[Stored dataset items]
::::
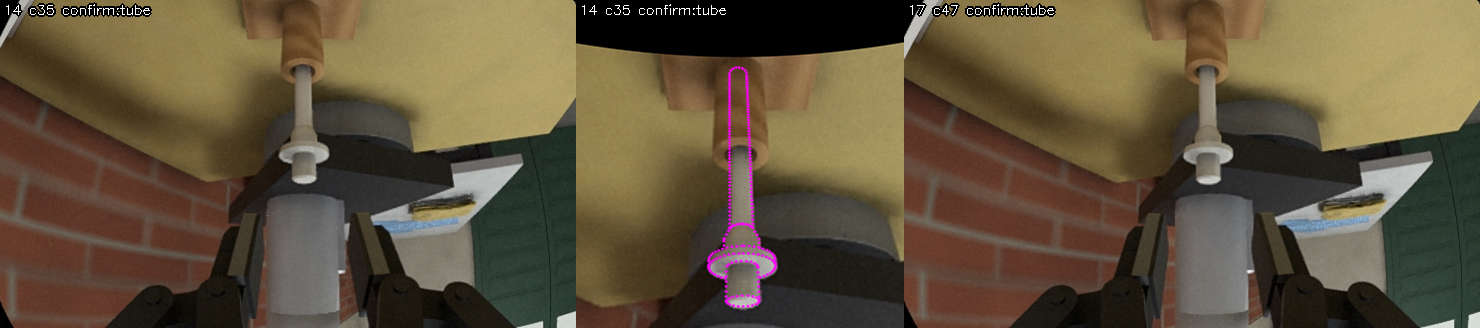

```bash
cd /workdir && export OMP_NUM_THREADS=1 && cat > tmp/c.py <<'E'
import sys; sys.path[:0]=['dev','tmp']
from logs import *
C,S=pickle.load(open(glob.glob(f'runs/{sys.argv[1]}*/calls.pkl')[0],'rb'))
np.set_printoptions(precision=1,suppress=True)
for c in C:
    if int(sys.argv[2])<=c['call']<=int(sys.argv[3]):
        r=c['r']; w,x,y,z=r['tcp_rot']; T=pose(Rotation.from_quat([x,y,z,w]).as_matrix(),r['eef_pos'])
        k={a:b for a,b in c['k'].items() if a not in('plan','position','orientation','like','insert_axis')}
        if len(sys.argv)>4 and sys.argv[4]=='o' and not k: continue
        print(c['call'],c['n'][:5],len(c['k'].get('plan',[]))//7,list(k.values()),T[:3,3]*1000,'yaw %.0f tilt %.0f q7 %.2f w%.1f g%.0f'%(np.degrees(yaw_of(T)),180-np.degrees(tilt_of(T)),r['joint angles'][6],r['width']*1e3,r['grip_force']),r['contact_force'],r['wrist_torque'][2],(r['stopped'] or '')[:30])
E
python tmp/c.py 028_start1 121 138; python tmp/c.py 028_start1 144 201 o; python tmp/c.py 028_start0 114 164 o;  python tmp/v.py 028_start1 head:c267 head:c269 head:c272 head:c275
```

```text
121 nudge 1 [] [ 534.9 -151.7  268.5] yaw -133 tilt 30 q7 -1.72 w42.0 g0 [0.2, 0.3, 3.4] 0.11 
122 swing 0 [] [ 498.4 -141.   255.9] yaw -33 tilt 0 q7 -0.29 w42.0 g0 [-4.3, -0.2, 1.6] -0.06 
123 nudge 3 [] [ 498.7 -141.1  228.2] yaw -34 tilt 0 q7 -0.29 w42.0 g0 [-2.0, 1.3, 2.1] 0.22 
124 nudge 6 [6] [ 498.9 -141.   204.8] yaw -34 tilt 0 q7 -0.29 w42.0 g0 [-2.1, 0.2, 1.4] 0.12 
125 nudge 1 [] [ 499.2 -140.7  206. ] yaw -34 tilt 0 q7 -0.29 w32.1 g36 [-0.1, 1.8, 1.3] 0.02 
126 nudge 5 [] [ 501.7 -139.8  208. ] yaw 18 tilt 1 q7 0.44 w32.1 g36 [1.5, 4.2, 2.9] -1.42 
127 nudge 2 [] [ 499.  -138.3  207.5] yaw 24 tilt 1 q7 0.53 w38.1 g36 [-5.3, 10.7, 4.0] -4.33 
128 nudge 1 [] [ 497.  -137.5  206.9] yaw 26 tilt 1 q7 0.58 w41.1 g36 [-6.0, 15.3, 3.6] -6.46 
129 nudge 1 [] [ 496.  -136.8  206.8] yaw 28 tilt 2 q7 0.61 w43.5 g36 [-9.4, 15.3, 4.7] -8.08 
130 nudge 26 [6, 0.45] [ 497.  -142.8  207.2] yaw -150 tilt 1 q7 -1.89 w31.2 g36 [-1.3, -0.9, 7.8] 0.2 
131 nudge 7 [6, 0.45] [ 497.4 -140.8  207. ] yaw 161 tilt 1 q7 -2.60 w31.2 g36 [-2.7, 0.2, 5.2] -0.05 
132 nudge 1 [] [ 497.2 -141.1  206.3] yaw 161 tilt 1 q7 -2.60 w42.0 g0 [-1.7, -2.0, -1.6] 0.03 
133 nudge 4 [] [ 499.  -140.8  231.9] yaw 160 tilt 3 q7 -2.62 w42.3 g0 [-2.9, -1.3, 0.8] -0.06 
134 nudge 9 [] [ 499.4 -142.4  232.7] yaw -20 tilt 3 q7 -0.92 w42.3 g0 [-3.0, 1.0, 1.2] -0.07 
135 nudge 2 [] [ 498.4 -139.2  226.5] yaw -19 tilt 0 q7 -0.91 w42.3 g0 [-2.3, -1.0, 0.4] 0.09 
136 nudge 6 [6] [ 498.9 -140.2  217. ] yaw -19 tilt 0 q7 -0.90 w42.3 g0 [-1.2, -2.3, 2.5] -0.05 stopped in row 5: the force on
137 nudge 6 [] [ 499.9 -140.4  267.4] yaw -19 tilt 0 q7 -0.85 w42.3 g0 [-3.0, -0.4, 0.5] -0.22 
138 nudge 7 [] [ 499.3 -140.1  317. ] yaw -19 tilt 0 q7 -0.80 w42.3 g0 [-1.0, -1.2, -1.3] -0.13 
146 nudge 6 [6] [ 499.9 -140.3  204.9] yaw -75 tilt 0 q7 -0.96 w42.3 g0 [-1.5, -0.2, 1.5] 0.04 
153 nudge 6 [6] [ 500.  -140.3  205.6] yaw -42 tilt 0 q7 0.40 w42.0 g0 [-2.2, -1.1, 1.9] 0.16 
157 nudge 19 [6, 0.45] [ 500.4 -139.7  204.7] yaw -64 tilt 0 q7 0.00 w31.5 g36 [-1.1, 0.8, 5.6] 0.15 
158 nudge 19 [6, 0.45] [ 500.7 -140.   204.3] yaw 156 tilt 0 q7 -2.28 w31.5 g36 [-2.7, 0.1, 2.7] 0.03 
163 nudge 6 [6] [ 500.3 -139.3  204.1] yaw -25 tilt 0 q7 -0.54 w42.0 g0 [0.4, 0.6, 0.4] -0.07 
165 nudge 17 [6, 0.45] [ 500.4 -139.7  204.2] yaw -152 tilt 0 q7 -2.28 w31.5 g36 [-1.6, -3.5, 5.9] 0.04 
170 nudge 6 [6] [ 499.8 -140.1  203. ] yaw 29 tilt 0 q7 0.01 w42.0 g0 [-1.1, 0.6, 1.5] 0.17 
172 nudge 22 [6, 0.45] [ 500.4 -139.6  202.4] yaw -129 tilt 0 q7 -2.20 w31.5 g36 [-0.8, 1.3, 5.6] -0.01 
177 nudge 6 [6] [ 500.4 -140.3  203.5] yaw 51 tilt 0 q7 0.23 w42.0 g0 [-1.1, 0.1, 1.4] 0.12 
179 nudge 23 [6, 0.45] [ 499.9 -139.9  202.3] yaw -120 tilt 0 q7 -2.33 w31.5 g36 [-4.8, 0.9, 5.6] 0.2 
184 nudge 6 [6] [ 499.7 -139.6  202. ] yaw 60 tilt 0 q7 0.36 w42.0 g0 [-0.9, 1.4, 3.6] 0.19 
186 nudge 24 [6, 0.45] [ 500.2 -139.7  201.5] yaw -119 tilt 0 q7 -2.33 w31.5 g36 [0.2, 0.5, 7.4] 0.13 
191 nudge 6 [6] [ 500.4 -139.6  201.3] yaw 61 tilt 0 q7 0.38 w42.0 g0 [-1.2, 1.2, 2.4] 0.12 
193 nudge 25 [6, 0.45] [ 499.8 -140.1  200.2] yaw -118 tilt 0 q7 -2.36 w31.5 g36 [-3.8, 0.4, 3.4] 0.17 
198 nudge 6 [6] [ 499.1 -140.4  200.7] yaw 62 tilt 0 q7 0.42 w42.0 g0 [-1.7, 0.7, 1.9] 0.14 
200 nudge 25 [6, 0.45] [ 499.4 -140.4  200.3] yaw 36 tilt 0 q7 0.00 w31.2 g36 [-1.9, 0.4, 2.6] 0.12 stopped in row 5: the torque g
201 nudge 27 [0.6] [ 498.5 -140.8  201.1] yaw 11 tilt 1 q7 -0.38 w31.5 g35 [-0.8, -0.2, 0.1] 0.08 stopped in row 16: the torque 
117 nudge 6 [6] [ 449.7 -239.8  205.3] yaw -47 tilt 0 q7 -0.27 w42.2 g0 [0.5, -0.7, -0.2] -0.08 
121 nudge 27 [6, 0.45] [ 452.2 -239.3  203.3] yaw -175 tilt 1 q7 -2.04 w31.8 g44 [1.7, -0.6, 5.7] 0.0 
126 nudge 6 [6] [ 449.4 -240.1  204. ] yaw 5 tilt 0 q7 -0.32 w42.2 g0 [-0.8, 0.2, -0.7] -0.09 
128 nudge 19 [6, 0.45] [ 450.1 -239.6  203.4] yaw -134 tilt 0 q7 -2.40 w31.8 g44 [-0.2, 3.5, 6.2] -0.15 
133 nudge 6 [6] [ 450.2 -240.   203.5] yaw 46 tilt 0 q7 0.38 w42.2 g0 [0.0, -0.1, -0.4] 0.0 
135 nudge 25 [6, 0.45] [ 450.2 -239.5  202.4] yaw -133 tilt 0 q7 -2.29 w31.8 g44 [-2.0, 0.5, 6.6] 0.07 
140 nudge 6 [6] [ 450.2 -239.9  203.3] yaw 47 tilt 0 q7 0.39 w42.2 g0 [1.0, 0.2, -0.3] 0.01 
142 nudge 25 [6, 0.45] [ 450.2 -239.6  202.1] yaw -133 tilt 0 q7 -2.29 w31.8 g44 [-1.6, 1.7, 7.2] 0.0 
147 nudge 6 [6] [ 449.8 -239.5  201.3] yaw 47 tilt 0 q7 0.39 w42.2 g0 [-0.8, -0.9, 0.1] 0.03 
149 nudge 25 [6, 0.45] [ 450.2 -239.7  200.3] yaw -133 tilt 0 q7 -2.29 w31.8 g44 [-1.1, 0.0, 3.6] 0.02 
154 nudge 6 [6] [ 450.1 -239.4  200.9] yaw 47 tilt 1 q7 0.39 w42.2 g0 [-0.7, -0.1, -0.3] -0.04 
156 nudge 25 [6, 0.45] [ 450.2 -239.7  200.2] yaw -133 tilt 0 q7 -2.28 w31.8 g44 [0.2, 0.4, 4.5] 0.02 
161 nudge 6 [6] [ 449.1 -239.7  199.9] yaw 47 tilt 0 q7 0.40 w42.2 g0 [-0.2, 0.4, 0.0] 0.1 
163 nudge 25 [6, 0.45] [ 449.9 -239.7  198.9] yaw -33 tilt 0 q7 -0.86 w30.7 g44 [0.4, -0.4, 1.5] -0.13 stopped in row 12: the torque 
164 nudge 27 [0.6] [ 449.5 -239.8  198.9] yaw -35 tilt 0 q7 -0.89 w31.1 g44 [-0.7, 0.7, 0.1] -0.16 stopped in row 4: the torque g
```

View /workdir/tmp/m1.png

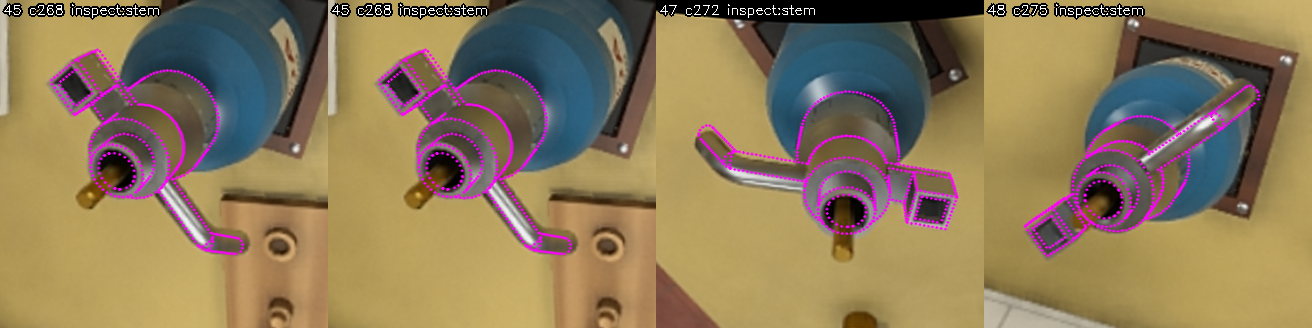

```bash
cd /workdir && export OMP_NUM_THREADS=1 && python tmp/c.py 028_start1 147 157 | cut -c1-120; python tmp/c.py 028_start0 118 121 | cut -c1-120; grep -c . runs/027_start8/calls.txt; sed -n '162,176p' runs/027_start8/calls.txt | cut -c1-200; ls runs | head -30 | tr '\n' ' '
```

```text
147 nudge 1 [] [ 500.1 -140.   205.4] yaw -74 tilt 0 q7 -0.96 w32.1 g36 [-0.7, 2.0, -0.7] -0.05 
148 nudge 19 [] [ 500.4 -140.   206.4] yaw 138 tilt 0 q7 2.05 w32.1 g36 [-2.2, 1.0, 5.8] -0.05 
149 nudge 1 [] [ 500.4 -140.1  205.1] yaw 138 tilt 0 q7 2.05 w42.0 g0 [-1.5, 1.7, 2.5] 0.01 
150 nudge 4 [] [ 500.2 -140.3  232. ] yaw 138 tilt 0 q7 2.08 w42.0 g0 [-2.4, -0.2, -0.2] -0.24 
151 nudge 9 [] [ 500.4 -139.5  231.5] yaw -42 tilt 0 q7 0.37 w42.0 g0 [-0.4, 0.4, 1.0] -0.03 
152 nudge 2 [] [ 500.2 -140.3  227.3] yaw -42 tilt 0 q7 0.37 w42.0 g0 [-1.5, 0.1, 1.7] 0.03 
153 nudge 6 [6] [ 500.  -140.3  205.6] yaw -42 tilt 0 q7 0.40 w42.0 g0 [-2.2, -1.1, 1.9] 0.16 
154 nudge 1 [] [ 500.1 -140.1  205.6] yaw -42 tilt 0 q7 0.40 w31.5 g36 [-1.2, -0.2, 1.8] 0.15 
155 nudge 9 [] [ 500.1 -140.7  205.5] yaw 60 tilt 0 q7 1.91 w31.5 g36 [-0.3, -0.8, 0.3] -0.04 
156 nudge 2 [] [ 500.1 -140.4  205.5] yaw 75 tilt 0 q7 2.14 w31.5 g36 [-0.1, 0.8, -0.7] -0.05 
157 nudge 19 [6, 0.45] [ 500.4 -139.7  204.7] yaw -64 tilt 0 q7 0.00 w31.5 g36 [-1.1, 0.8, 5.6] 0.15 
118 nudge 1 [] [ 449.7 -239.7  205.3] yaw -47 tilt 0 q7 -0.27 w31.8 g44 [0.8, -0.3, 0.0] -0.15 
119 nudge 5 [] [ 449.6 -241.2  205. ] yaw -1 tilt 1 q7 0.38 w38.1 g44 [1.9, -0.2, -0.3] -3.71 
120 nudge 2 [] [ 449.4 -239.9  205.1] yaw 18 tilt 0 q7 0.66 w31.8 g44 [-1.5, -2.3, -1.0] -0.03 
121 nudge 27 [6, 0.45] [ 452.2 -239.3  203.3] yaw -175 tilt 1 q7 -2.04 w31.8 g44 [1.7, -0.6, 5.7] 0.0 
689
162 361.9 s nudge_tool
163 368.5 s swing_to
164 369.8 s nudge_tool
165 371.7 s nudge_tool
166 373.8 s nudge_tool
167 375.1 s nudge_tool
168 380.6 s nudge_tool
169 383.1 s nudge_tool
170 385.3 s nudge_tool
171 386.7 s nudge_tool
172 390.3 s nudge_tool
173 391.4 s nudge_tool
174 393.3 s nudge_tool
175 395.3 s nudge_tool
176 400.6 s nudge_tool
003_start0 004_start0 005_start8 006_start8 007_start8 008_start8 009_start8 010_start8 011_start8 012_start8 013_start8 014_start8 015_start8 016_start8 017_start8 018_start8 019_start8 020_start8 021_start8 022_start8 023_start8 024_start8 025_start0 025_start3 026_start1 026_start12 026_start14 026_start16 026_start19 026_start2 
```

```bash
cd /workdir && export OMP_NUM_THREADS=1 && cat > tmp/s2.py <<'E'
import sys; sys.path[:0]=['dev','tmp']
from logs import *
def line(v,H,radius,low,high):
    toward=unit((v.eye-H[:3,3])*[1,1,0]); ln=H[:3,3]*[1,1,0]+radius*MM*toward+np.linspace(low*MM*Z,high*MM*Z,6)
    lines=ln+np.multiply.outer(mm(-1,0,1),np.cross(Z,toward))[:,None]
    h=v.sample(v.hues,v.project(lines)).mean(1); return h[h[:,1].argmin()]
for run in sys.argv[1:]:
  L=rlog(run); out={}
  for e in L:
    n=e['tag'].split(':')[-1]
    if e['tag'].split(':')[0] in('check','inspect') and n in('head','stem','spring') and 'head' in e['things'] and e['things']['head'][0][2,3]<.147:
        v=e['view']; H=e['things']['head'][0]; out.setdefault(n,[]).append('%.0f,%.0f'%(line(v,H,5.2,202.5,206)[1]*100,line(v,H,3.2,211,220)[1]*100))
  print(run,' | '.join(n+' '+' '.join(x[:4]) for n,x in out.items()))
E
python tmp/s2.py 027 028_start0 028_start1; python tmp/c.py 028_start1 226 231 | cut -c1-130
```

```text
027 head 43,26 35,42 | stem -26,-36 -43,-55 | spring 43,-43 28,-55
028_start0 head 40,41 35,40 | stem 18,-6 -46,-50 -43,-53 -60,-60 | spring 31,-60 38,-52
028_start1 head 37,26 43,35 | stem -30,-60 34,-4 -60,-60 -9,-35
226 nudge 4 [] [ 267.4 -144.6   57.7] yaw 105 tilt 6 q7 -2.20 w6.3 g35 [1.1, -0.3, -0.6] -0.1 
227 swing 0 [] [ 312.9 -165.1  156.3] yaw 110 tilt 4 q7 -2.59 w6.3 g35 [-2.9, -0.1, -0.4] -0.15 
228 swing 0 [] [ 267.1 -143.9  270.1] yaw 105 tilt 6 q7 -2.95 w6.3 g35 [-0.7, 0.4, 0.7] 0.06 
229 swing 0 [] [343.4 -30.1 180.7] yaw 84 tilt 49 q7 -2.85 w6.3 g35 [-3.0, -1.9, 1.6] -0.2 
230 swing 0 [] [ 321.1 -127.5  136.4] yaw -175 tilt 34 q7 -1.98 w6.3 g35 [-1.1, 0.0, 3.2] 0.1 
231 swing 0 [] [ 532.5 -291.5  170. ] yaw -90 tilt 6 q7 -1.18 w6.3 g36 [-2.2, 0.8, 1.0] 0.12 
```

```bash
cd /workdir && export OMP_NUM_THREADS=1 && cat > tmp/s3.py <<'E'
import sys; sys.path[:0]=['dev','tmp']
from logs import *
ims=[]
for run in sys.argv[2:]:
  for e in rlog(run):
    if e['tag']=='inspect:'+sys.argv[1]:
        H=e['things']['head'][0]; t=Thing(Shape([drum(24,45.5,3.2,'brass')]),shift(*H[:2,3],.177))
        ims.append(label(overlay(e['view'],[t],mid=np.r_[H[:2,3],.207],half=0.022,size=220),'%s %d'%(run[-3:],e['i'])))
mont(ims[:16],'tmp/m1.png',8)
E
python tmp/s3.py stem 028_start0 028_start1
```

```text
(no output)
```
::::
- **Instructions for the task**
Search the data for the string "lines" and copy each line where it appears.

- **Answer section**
    lines=ln+np.multiply.outer(mm(-1,0,1),np.cross(Z,toward))[:,None]
    h=v.sample(v.hues,v.project(lines)).mean(1); return h[h[:,1].argmin()]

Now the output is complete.